In an interesting post in Sentient Developments, Canadian futurist George Dvorsky points out that self-reproduction has more than an outward-looking component. Supposing a civilization interested in building a megastructure – a Dyson sphere, let’s say – decides to harness self-reproduction to supply the needed ‘worker’ devices that would mine the local stellar system and create the object in question.

At a truly cosmic level, Matloff speculates, self-replicating probes might be deployed to build megastructures that could alter the course of cosmic evolution. We’re in Stapledon territory now, freely mixing philosophy and wonder. We’re also in the arena claimed by Frank Tipler in his The Physics of Immortality (Doubleday, 1994).

We’ll want to search the Earth Trojan asteroids and co-orbitals for any indication of extraterrestrial probes, though it’s also true that the abundant resources of the Kuiper Belt might make operations there attractive to this kind of intelligence. One of the biggest questions has to do with the size of such probes. Here I’ll quote Matloff:

In a search for active or quiescent von Neumann probes in the solar system, human science would contend with great uncertainty regarding the size of such objects. Some science fiction authors contend that these devices might be the size of small planetary satellites (see for example L. Johnson, Mission to Methone and A. Reynolds, Pushing Ice). On the other hand, Haqq-Misra and Kopparapu (2012) believe that they may be in the 1-10 m size range of contemporary human space probes and these might be observable.

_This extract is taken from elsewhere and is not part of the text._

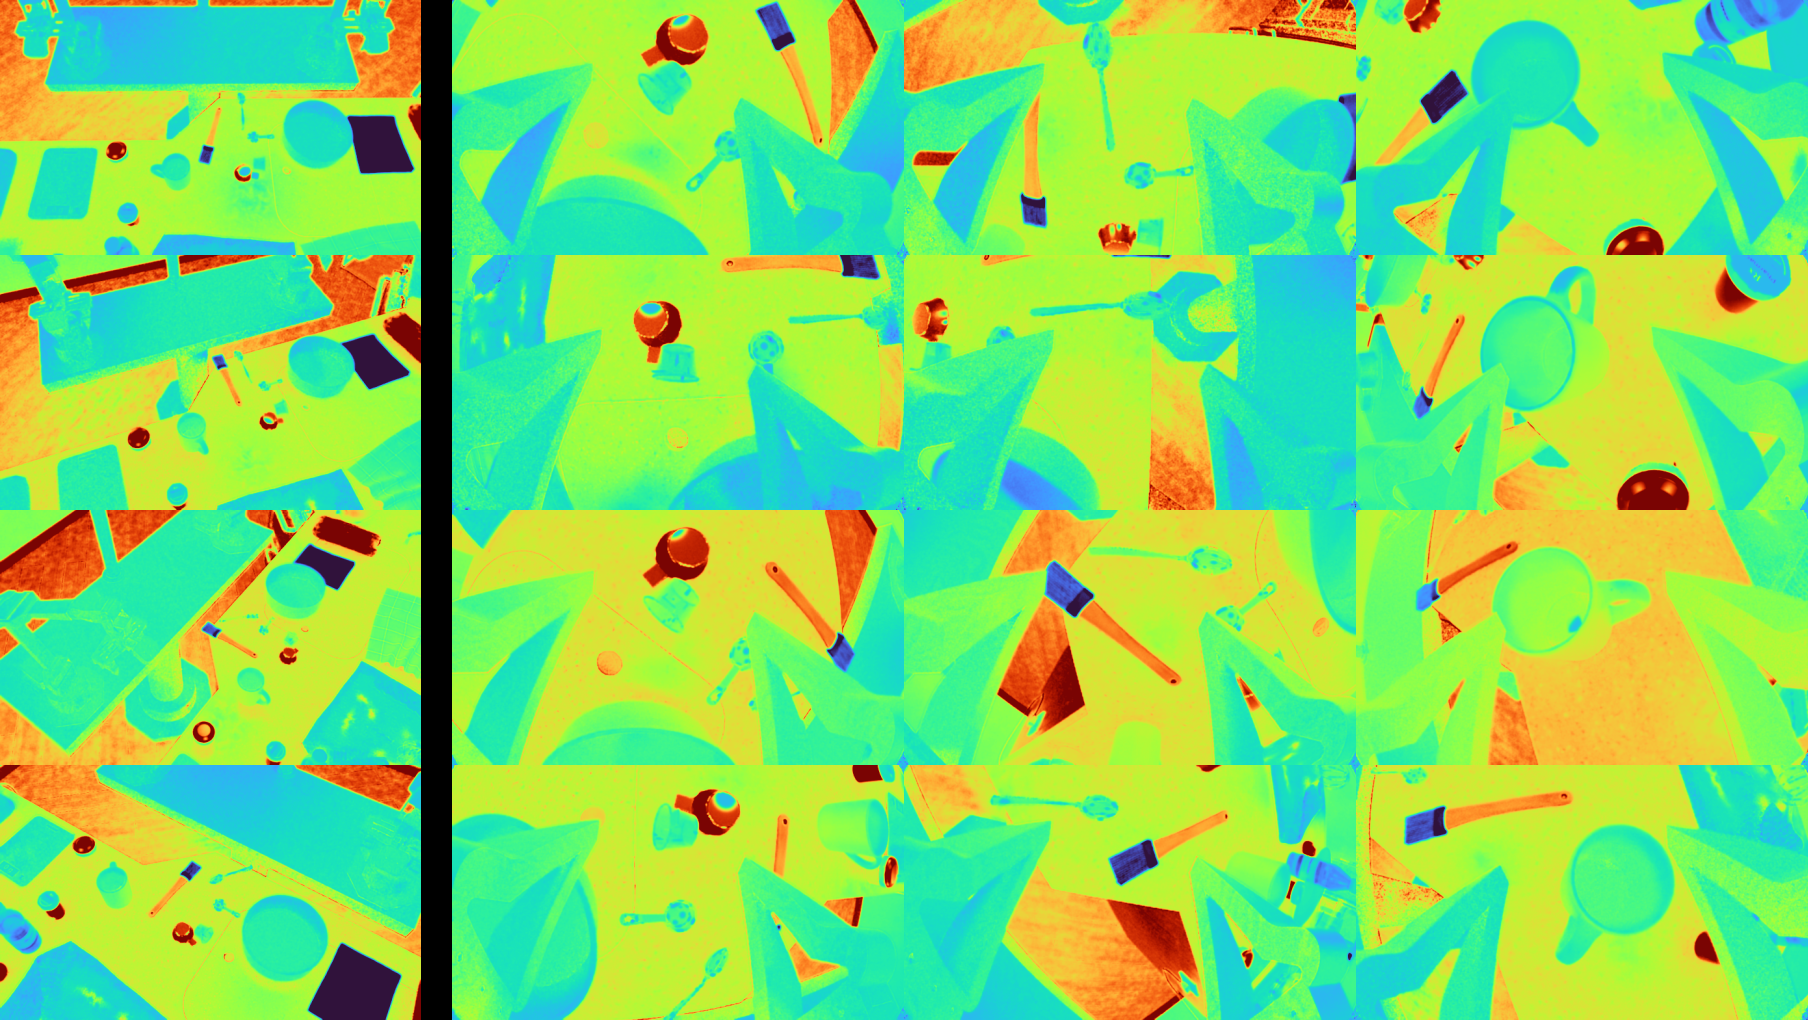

But there may be a limit to von Neumann probe detection. If they can be nano-miniaturized as suggested by Tipler (1994), the solar system might swarm with them and detection efforts would likely fail.

I remember having a long phone conversation two decades ago with Robert Freitas on this very point. Freitas had originally come up with a self-reproducing probe concept at the macro-scale called REPRO, but went on to delve into the implications of nano-technology. He made Matloff’s point in our discussion: If probe technologies operate at this scale, the surface of planet Earth itself could be home to an observing network about which we would have no awareness. Self-reproductive probes will be hard to rule out, but looking where we can to screen for the obvious makes sense.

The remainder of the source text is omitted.